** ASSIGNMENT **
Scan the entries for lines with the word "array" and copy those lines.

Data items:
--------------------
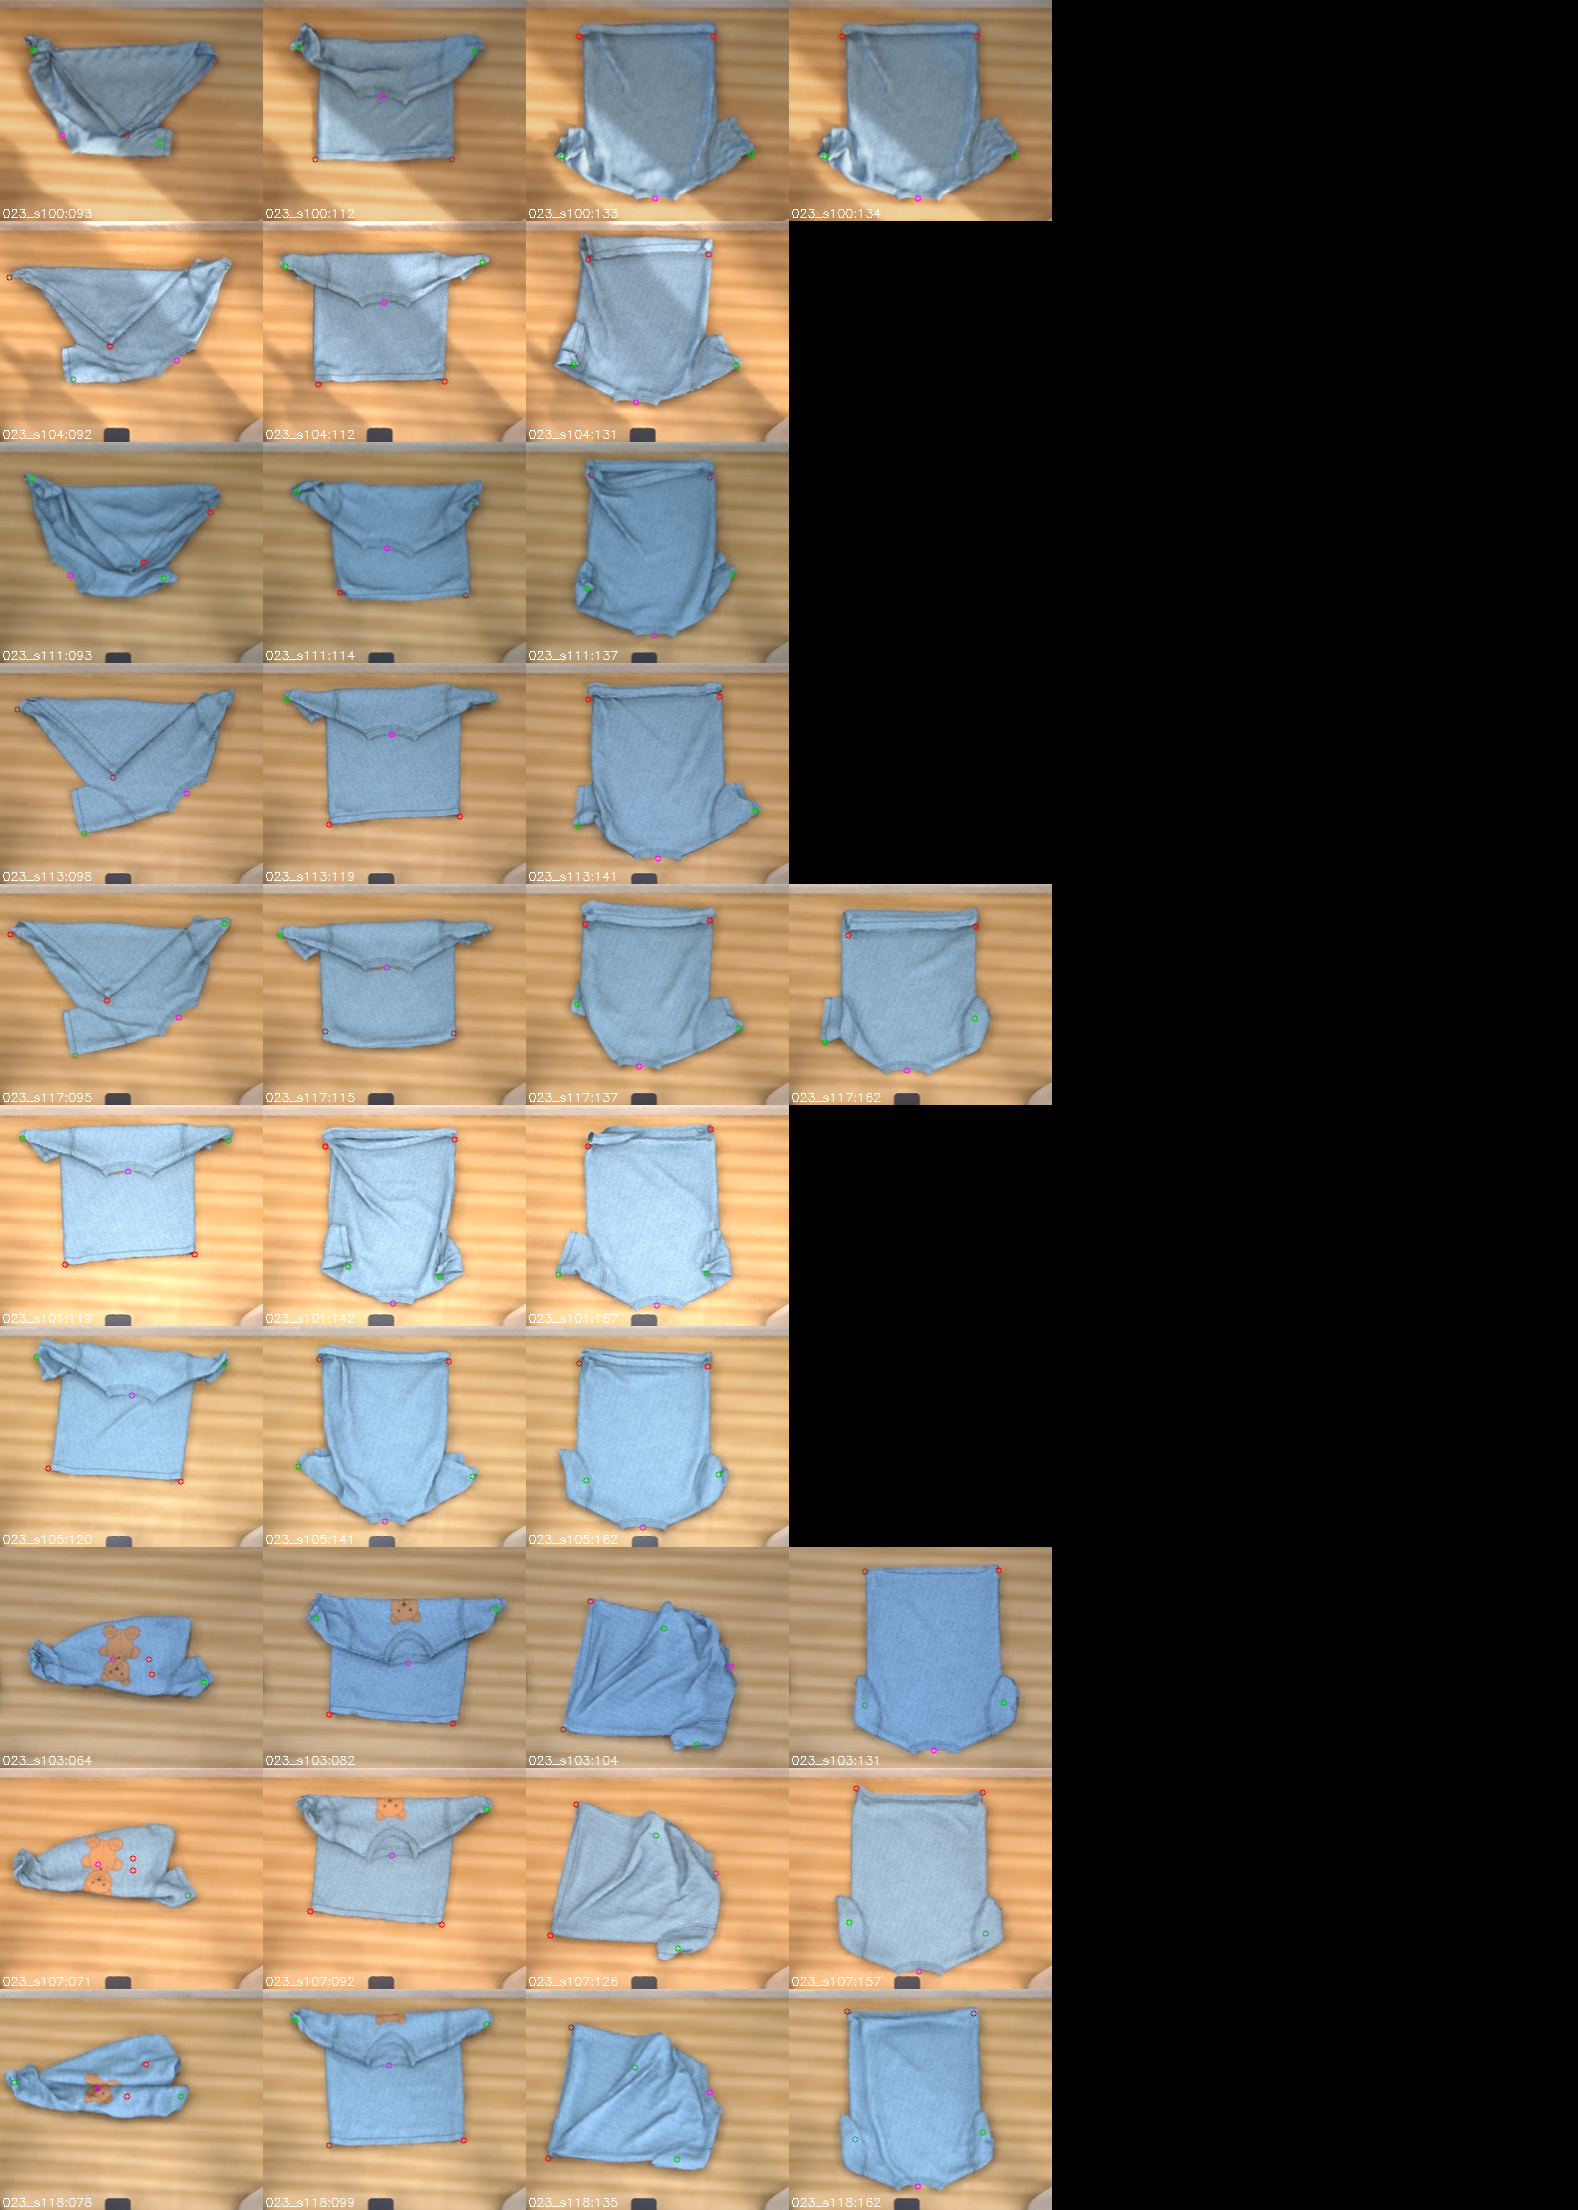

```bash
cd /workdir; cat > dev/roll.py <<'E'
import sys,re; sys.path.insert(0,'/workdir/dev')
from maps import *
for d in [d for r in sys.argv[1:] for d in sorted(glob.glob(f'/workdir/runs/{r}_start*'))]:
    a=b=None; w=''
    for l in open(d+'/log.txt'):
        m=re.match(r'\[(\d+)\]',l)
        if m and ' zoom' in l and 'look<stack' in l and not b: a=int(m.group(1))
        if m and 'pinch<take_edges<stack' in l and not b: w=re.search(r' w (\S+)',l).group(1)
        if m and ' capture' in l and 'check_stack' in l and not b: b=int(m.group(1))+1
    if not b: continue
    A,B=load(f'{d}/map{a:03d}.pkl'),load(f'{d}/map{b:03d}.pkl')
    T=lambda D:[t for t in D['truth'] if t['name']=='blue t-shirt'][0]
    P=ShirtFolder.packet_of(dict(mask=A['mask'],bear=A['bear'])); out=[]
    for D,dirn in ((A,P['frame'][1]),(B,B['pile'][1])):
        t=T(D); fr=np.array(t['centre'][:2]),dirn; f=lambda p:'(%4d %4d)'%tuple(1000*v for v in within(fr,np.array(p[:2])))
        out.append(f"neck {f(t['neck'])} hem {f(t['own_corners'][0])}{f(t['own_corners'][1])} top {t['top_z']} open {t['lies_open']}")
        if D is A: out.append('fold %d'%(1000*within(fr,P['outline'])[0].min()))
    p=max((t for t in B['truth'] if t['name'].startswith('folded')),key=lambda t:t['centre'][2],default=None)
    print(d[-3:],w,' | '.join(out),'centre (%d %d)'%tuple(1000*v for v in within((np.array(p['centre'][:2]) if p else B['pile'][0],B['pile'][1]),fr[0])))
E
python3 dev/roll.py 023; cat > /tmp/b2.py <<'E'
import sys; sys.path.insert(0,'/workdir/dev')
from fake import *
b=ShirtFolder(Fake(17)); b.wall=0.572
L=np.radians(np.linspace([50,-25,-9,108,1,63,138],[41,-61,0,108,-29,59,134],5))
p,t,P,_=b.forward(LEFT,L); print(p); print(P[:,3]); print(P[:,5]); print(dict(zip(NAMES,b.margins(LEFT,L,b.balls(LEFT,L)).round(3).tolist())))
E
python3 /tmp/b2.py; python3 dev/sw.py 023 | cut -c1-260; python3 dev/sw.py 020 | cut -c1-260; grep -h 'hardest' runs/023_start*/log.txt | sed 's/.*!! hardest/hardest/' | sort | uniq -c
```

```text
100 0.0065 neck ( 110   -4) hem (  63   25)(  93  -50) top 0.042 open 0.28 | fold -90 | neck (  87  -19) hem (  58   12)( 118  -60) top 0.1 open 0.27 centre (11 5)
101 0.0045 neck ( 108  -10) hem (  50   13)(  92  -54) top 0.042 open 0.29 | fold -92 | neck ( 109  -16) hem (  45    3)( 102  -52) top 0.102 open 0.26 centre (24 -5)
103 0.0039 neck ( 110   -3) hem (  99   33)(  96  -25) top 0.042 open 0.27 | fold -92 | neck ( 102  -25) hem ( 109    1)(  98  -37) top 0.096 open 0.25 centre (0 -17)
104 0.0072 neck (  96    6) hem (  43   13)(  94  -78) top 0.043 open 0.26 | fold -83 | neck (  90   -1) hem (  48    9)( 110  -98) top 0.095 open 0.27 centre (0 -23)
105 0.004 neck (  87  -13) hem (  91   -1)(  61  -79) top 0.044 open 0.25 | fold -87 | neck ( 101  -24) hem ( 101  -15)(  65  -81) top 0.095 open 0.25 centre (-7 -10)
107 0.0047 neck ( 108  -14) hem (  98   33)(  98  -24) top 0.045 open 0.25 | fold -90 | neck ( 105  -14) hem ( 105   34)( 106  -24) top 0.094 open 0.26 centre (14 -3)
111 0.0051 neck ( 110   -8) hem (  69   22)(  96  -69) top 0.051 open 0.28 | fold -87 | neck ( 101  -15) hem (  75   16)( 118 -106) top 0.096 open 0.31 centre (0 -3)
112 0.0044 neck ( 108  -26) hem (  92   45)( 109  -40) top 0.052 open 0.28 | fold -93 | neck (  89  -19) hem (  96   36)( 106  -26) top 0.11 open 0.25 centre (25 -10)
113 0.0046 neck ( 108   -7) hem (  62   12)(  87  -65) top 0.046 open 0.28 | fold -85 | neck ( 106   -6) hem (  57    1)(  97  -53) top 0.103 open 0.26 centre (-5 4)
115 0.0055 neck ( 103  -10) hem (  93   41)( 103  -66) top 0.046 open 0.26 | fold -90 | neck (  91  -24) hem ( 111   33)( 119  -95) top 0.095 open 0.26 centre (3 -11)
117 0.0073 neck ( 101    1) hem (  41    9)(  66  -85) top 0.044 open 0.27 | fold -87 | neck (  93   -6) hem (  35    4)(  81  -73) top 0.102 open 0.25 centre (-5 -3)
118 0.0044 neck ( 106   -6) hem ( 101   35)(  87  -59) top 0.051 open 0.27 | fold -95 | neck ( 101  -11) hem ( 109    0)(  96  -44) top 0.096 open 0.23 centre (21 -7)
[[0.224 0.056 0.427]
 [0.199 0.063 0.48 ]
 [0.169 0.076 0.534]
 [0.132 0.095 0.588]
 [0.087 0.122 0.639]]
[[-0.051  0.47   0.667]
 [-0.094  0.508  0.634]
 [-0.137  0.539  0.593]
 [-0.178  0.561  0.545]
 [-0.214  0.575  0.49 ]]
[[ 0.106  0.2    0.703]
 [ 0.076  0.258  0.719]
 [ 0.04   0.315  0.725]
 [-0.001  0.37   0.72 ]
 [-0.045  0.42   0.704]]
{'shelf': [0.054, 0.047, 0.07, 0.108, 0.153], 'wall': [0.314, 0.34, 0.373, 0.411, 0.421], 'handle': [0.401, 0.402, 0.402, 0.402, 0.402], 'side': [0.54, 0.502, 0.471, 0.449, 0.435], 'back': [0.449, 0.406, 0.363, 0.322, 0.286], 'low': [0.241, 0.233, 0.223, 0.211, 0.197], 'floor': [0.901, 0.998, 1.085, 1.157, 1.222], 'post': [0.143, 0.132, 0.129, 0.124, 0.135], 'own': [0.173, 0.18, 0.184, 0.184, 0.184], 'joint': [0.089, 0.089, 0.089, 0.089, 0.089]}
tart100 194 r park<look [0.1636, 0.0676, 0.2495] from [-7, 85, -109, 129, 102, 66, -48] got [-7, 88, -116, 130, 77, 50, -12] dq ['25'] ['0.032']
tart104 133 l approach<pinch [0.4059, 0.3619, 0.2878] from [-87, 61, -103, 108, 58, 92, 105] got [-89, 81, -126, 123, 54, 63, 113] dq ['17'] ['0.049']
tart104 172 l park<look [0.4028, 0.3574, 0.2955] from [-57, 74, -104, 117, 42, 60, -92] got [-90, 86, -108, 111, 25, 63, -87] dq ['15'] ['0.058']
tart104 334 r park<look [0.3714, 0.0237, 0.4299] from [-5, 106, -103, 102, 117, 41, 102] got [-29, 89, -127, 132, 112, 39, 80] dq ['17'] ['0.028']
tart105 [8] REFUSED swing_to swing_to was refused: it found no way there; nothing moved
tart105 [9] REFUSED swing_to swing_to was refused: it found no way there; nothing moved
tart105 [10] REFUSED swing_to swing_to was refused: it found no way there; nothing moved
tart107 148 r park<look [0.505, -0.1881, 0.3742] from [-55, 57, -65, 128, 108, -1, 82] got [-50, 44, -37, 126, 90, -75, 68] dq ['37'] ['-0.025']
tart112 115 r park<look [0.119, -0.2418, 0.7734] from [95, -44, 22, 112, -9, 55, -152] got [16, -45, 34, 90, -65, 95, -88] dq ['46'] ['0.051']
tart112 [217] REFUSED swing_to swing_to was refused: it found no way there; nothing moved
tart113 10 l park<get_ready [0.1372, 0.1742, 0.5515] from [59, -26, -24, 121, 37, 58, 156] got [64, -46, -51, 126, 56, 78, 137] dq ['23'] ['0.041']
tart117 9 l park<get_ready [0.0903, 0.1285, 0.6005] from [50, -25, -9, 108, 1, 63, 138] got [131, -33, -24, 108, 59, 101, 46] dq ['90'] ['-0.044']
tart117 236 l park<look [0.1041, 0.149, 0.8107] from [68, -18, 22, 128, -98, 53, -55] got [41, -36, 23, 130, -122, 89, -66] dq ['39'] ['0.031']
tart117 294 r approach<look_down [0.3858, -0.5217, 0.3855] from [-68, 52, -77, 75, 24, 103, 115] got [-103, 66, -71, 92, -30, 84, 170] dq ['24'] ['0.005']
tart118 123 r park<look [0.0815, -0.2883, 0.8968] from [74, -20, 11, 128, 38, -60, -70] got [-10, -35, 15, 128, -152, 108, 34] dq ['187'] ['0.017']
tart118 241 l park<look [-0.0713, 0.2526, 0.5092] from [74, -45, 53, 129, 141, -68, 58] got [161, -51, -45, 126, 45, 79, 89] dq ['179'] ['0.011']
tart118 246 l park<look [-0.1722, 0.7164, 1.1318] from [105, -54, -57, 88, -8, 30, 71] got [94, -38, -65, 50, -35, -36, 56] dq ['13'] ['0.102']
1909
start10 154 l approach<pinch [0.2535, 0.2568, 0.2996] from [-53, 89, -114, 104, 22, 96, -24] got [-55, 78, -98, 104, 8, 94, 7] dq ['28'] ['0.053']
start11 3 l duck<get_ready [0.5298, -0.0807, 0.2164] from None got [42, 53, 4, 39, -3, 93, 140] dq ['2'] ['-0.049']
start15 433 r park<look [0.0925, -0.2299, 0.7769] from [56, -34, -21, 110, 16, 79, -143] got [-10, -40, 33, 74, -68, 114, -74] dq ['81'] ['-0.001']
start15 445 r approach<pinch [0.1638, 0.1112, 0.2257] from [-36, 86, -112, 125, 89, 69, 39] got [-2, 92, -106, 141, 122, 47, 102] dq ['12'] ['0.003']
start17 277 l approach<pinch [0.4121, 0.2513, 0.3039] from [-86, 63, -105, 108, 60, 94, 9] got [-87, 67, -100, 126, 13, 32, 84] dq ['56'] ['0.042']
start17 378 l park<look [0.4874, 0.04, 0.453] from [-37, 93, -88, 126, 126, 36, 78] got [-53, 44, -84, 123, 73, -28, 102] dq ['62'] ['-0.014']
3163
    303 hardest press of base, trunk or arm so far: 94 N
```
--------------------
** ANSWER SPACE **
        t=T(D); fr=np.array(t['centre'][:2]),dirn; f=lambda p:'(%4d %4d)'%tuple(1000*v for v in within(fr,np.array(p[:2])))
    print(d[-3:],w,' | '.join(out),'centre (%d %d)'%tuple(1000*v for v in within((np.array(p['centre'][:2]) if p else B['pile'][0],B['pile'][1]),fr[0])))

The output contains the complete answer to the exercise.